In a moment of pure media frenzy like this, in the hours before the Perry meltdown clip is repeated more times on cable news than footage of a cat playing a keyboard, we can forget that there’s a whole presidential campaign out there. Twenty-four hours ago, the press was distracted by the tribulations and incoherence of another man who won’t be president: Herman Cain. His problems ended (temporarily, pending the next accuser’s press conference) only 15 minutes into the CNBC debate. Maria Bartiromo tried to ask Cain about his unending sexual harassment scandal. The crowd of Republicans, diehards who’d had to work for their seats, booed her for her audacity.

“You know that shareholders are reluctant to hire a CEO where there are character issues,” said Bartiromo. “Why should the American people hire a president if they feel there are character issues?”

“The American people deserve better than someone being tried in the court of public opinion based on unfounded accusations,” said Cain.

He was drowned out by applause. It didn’t even matter that Cain had conflated “unfounded accusations” with the facts of his case—a $35,000 harassment settlement, a $45,000 harassment settlement, two accusers who’ve allowed the media to report their names.

Meanwhile, wasn’t there supposed to be some sort of economic debate going on? There sure was. With one exception, those exchanges were even less insightful than the tabloid answers.

They were at least fair. No candidate was singled out for a grilling on economics. Everyone got the same sorts of specific questions and answered with the same formula:

1) The problem was caused by someone else.
2) It can be fixed.
3) Oh, did you want me to say how?

Cain, the evening’s big escapee, was also its master of meaningless answers.

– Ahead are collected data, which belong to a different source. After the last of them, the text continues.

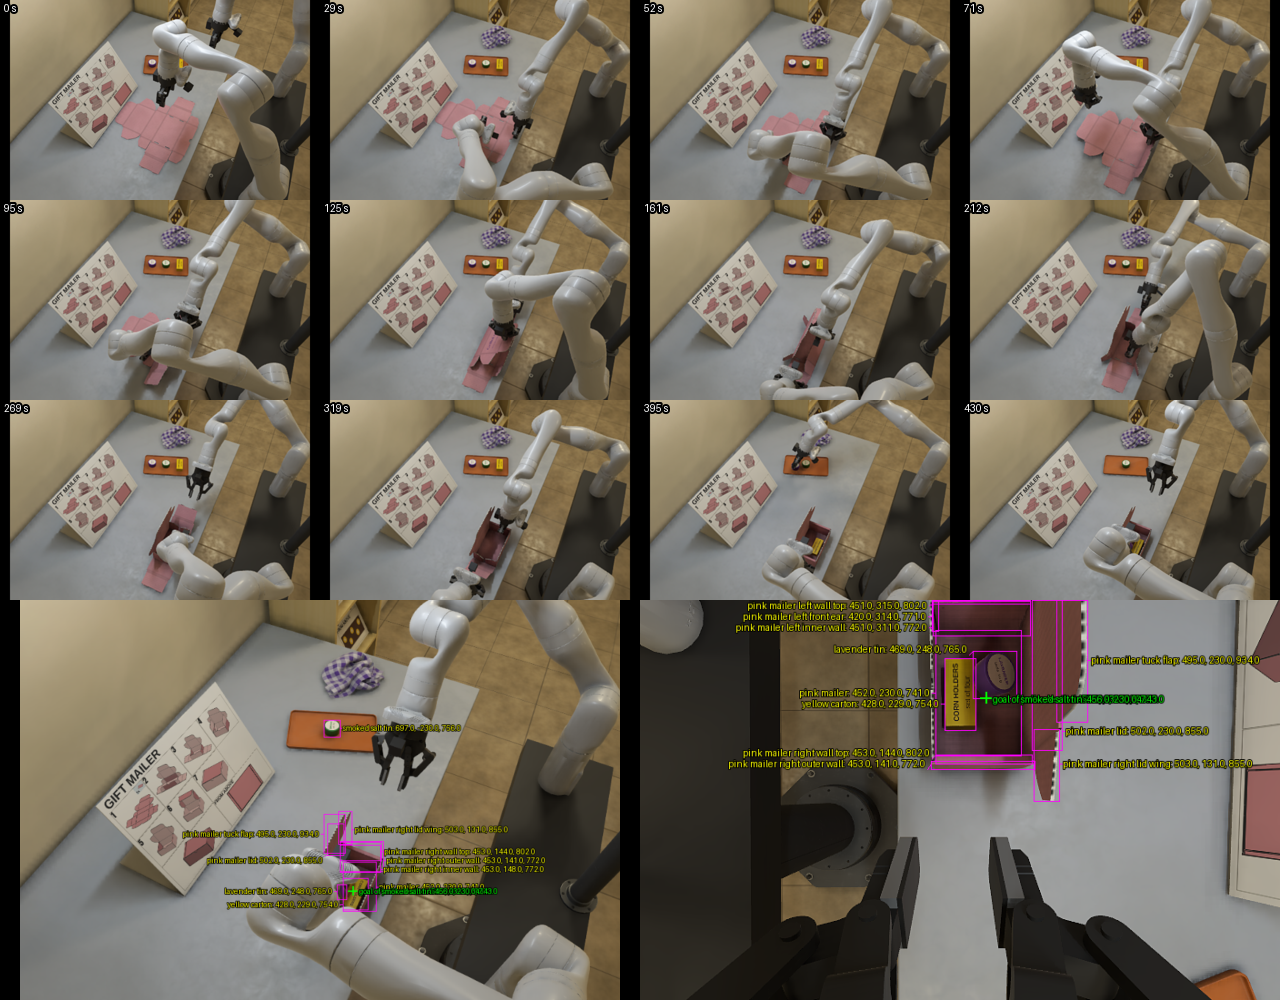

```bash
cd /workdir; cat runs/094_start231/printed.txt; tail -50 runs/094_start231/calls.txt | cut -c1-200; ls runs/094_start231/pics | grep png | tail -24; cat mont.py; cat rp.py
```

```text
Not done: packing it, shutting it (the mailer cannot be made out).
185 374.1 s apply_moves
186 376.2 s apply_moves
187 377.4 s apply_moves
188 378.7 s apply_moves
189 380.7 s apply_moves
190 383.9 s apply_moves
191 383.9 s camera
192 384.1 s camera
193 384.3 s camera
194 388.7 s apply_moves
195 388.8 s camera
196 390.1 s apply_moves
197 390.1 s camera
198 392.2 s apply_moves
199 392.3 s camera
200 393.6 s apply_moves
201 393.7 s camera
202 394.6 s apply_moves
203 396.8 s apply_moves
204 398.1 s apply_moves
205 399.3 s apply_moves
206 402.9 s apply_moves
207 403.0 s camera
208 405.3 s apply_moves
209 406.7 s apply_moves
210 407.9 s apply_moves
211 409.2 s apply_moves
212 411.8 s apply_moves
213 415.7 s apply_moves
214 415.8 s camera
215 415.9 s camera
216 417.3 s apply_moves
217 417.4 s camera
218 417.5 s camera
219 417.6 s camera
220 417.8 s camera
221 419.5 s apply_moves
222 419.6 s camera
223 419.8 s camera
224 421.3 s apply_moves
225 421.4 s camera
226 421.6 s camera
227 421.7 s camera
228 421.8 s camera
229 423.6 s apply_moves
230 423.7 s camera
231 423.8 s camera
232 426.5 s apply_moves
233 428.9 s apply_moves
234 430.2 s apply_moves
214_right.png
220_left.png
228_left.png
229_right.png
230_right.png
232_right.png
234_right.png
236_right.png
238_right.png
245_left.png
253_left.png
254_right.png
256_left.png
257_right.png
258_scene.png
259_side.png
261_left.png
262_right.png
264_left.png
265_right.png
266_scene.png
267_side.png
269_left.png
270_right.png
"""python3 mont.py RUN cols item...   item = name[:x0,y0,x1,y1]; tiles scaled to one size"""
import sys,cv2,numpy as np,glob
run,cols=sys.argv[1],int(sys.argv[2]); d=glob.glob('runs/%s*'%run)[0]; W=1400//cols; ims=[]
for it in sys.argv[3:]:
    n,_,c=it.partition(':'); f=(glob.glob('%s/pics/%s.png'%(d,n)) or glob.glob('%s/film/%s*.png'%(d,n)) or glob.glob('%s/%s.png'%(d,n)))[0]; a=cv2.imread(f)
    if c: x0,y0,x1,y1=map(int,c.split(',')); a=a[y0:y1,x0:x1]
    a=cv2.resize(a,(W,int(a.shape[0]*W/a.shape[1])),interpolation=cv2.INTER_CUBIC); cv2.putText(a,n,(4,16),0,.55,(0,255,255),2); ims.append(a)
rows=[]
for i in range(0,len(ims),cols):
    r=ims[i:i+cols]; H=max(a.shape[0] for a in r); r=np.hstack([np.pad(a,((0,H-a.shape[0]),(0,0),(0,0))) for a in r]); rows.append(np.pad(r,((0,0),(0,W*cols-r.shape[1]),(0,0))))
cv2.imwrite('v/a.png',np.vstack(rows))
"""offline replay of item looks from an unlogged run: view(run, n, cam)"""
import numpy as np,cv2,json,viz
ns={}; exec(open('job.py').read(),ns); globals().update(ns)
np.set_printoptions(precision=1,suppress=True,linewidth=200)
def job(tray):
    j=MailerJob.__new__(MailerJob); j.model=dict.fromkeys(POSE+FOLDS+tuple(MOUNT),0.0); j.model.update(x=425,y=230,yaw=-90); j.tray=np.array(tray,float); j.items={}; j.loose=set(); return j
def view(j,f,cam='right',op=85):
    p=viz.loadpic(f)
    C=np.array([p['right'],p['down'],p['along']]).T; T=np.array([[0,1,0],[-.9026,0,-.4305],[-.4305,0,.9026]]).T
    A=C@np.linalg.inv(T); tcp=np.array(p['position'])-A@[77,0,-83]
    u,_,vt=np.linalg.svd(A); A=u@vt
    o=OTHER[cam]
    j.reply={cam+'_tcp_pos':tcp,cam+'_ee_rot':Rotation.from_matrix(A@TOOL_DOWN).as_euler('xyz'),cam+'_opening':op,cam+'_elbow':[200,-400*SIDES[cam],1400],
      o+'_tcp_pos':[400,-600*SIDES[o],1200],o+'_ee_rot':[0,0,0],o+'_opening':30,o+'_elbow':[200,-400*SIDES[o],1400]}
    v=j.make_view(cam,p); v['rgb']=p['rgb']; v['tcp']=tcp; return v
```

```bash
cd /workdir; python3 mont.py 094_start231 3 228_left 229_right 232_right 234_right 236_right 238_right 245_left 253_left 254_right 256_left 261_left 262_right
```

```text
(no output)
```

He dodged a question on whether the United States should bail out Italy until he was finally pushed toward a “no” answer. “There’s not a lot that the United States can directly do for Italy right now,” he said, “because they have—they’re really way beyond the point of return that we—we as the United States can save them.” He would expand on that philosophy: “You don’t start solving a problem right in the middle of it.”

This was Cain being Cain, but it was a popular sort of answer. Newt Gingrich, who has re-won his reputation as the candidate of ideas by speaking clearly and saying nonsensical things (like “firing” Ben Bernanke, who has his job until his term is up), rejected the premise of most questions. He preferred to build a little diorama in which conservative ideas would have been tried first, and obviously worked. Tax cuts work because there were “lower taxes” during his speakership. (Taxes were actually higher then than they are now.) There is no war between the 1 percent and 99 percent, because, once upon a time “Bill Gates drops out of college to found Microsoft.” (Gates was the prep-schooled son of wealthy parents.) Gingrich’s points didn’t actually hold up, but he enunciated them, and he stayed close to laissez faire doctrine. He survived.

Romney survived for the same reason. As he’s done in the last few debates, he positioned himself just far enough from the rest of the field to avoid adopting some heartless policy for the general election. He would save Medicare, because it’s a program “for the poor.” He wouldn’t flatten taxes, because the middle class has been “hurt the most.” Lots there for conservatives to dislike, but Romney cut the damage by endorsing their views of why America was in decline. The solution to the crisis was doing “the opposite” of Barack Obama.

“The reason we have the housing crises we have is that the federal government played too heavy a role in our markets,” he said. “The federal government came in with Fannie Mae and Freddie Mac, and Barney Frank and Chris Dodd told banks they had to give loans to people who couldn’t afford to pay them back.”

That was his pocket history of the financial crisis—caused by liberals, maybe sort of fixable. But he didn’t slip up when he said it. As the anti-Romney faction of the party buries another would-be-hero, that’s how the Massachusetts heretic survives.